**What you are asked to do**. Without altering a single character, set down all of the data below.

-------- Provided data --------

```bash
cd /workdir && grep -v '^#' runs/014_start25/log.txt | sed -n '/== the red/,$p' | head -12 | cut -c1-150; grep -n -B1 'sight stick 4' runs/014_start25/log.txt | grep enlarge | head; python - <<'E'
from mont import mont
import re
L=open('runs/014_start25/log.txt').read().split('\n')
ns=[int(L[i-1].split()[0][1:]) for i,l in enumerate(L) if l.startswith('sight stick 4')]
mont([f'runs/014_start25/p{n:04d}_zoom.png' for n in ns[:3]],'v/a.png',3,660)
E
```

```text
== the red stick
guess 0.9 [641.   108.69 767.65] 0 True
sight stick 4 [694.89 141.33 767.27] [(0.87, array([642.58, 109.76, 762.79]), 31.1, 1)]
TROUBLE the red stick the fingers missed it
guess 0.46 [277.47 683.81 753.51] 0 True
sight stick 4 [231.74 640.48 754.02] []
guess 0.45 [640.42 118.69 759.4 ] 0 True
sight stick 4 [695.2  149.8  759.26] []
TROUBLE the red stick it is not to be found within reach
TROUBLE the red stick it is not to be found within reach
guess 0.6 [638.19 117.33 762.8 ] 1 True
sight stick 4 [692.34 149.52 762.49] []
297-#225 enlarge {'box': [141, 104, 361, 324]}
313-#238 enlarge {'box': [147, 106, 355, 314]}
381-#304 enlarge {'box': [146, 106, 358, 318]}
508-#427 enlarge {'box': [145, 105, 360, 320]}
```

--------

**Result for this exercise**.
```bash
cd /workdir && grep -v '^#' runs/014_start25/log.txt | sed -n '/== the red/,$p' | head -12 | cut -c1-150; grep -n -B1 'sight stick 4' runs/014_start25/log.txt | grep enlarge | head; python - <<'E'
from mont import mont
import re
L=open('runs/014_start25/log.txt').read().split('\n')
ns=[int(L[i-1].split()[0][1:]) for i,l in enumerate(L) if l.startswith('sight stick 4')]
mont([f'runs/014_start25/p{n:04d}_zoom.png' for n in ns[:3]],'v/a.png',3,660)
E
```

```text
== the red stick
guess 0.9 [641.   108.69 767.65] 0 True
sight stick 4 [694.89 141.33 767.27] [(0.87, array([642.58, 109.76, 762.79]), 31.1, 1)]
TROUBLE the red stick the fingers missed it
guess 0.46 [277.47 683.81 753.51] 0 True
sight stick 4 [231.74 640.48 754.02] []
guess 0.45 [640.42 118.69 759.4 ] 0 True
sight stick 4 [695.2  149.8  759.26] []
TROUBLE the red stick it is not to be found within reach
TROUBLE the red stick it is not to be found within reach
guess 0.6 [638.19 117.33 762.8 ] 1 True
sight stick 4 [692.34 149.52 762.49] []
297-#225 enlarge {'box': [141, 104, 361, 324]}
313-#238 enlarge {'box': [147, 106, 355, 314]}
381-#304 enlarge {'box': [146, 106, 358, 318]}
508-#427 enlarge {'box': [145, 105, 360, 320]}
```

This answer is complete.